Я подняла голову к туннелю, только чтобы увидеть группу чирлидерш, стоящих у входа, рыжеволосая снова уставилась на меня… . Она, та самая рыжая, которая всегда смотрела, как я тренируюсь. Та, которая всегда пыталась заговорить со мной. Чирлидерша, с которой я никогда не разговаривал.

“Иди пригласи ее на свидание. Она с ума сходит по тебе, Карильо. Все из-за гребаного акцента. Цыпочкам нравится это дерьмо с южным произношением. Я так чертовски зол, что родился в Калифорнии. Я бы убрался, если бы сказал ”вы все" и "исправил" каждое второе слово, - пожаловался Джейк.

-И итальянские штучки. Он говорит по-итальянски, бегло. Эштон покачал головой и схватил меня за руку. “Используй свои способности, Алабама.
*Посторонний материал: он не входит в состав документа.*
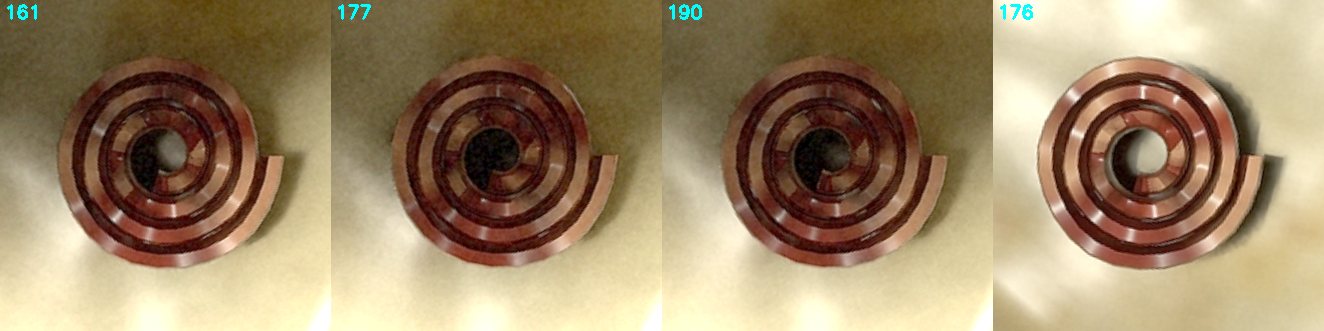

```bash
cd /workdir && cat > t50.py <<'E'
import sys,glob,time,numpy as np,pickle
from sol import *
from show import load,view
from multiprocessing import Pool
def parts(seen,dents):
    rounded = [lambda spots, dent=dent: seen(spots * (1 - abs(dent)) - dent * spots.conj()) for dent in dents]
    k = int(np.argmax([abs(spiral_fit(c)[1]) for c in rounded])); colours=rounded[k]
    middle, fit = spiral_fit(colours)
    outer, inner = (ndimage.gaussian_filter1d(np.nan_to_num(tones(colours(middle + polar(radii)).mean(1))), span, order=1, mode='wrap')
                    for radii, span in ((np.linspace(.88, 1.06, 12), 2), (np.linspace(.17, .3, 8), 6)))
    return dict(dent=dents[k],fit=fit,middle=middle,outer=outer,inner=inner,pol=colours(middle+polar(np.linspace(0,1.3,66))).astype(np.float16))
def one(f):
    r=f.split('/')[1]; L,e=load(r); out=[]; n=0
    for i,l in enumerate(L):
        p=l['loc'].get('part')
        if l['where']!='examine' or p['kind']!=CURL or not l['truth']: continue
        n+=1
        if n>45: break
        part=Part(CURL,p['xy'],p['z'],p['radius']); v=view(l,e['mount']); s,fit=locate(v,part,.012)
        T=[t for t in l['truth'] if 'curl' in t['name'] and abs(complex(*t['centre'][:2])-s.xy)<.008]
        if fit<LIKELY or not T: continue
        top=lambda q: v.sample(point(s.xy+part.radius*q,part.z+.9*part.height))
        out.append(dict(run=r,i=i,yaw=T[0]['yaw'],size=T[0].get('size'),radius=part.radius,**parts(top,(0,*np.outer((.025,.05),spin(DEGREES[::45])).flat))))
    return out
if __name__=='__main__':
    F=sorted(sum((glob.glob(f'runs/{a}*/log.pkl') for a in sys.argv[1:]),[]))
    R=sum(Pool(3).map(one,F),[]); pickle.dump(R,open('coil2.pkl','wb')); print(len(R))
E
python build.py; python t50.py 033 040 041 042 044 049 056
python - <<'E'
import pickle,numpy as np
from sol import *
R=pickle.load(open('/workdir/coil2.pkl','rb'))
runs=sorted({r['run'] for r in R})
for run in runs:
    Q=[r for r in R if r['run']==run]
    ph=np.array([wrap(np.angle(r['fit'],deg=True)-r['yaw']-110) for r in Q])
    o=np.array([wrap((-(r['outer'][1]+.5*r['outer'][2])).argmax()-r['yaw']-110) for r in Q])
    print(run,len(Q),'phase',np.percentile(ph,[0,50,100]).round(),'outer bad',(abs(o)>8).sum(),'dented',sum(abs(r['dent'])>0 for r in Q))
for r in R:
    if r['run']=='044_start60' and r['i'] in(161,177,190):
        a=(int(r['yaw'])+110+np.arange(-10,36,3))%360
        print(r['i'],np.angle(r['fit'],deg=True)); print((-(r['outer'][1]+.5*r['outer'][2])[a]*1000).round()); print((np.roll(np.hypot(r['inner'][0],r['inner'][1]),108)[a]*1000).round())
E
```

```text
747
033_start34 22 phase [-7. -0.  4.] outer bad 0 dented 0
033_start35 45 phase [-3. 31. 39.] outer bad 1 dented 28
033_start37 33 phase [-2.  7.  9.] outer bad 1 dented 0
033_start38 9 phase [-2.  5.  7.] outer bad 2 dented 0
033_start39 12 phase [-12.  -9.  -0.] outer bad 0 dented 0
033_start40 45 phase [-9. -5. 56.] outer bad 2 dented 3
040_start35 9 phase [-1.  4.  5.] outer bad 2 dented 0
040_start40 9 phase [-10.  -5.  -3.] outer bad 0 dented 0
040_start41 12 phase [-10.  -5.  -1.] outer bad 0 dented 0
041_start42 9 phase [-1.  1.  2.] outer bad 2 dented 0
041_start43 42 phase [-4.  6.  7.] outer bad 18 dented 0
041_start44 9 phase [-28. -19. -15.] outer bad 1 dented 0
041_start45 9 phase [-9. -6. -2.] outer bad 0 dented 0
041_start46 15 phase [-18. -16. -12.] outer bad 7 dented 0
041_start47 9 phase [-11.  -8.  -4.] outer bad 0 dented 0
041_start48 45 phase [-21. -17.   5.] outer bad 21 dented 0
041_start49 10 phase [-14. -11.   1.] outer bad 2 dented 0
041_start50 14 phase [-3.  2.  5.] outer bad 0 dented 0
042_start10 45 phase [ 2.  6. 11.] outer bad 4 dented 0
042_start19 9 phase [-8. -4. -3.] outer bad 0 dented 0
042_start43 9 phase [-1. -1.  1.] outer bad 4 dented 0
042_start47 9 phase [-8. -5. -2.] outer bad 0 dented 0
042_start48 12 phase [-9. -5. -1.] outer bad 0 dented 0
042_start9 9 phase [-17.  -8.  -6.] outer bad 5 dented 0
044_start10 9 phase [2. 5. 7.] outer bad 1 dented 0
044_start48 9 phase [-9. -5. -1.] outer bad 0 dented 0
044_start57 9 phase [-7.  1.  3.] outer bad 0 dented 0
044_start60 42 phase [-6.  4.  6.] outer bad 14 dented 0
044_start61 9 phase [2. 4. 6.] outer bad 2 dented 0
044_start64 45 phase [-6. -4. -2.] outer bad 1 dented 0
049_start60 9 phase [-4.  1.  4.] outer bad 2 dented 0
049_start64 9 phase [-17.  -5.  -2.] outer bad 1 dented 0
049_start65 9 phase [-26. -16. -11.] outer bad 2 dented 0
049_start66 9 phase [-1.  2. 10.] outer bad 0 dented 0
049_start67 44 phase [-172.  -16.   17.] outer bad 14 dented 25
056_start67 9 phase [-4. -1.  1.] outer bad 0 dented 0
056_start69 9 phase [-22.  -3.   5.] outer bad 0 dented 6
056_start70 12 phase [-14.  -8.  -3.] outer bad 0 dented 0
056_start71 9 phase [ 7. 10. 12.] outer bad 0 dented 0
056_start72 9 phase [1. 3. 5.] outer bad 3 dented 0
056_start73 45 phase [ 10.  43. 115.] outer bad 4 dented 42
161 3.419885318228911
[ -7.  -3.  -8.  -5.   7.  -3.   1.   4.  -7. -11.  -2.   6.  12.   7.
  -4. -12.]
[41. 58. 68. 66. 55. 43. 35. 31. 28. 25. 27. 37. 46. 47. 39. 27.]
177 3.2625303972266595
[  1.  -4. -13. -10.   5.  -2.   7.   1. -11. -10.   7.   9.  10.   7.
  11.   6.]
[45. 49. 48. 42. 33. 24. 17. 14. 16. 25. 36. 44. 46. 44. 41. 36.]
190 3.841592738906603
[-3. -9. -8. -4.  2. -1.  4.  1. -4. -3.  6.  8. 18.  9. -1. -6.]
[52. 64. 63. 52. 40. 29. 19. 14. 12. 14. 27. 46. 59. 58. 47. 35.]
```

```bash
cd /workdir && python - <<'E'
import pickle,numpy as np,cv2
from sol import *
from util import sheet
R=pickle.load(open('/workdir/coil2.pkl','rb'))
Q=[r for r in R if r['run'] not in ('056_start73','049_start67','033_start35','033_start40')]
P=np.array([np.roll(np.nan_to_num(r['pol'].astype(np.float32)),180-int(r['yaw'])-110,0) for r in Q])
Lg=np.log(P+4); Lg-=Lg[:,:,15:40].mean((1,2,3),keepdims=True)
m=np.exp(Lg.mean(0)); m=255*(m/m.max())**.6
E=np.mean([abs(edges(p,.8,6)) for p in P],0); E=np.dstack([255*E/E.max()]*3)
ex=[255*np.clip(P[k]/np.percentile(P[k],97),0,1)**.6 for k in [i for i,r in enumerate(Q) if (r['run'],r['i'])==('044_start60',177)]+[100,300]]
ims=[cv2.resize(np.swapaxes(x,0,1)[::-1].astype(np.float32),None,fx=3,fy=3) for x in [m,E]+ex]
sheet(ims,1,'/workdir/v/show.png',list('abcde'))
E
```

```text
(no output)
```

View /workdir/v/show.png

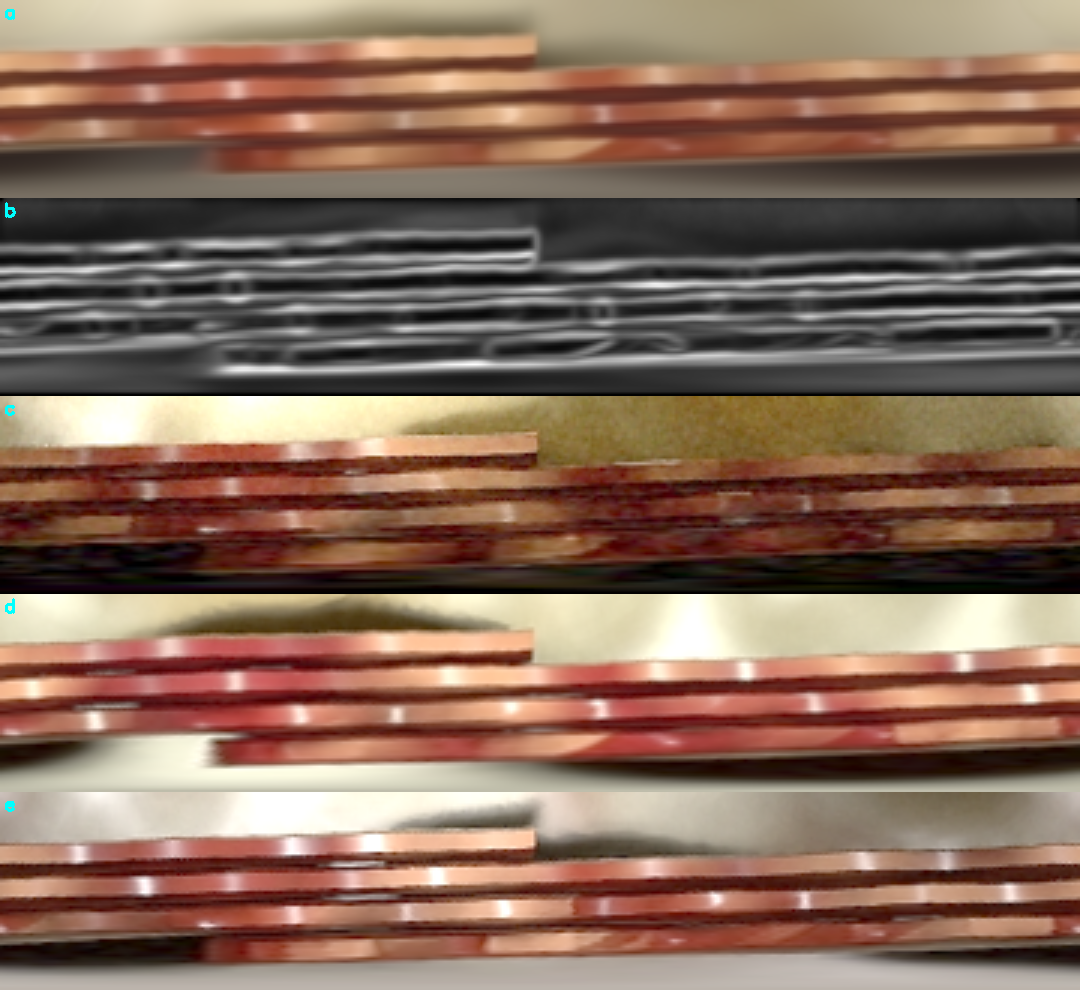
Ради спортсменов во всем мире, используй силу, которая притягивает твою гребаную киску, которую тебе предоставили!” Эштон и Джейк расхохотались, и Эштон опустил руку.

Швырнув пустую бутылку на землю, мой желудок скрутило от одной мысли о разговоре с чирлидершей. Я даже не знал ее чертова имени. Наконец, я покачал головой. “Не-а. Я в порядке”, - ответил я, пытаясь увернуться от всей этой чертовщины.

Я повернулся, чтобы бежать обратно к центру поля, когда Эштон и Джейк встали у меня на пути, забыв о смехе. Эштон был квотербеком "Вашингтон Хаски", а Джейк - раннингбэком. Они оба уставились на меня. Я ничего не сказал, потому что мы постоянно обменивались этой чепухой. Как и каждый день.

“Карильо, пригласи ее на свидание, чувак. Она надежный парень. В какой-то момент тебе нужно поговорить с кем-то, кто не носит прокладки и у кого нет твоей крови. Стейси сказала, что ты ей нравишься, действительно нравишься. Она все время спрашивает о тебе. Мое лицо вспыхнуло от смущения. Я видела Стейси — подружку Джейка — рядом с рыжей, когда она отрабатывала приветствия на краю поля, но мне было просто неинтересно.

Мои глаза искали почву, и мы молчали, казалось, целую вечность. Чья-то рука снова легла на мою руку — Джейка. Он вздохнул. “ Ладно, я заткнусь. Но ты хотя бы думала о том, чтобы переехать в студенческое братство? Ты знаешь, что все ребята хотят, чтобы ты была там. Тебе следовало бы жить в кампусе, а не со своим братом.” Джейк фыркнул и добавил: “Конечно, твой брат - гребаный Остин Карилло, морской ястреб, а ты живешь в чертовом особняке, но ты должен быть здесь, с нами. Вечеринки и киски. Ты многое упускаешь, Алабама ”.

Я ухмыльнулась, услышав прозвище, которое Джейк дал мне. Еще одна причина, по которой я почти никогда не разговаривала: мой сильный акцент бама бросался в глаза студентам, преимущественно с западного побережья, как больной палец. Джейк был прав, это привлекло ко мне внимание, внимание, за которое большинство парней отдали бы жизнь. Но для меня это было всего лишь пыткой.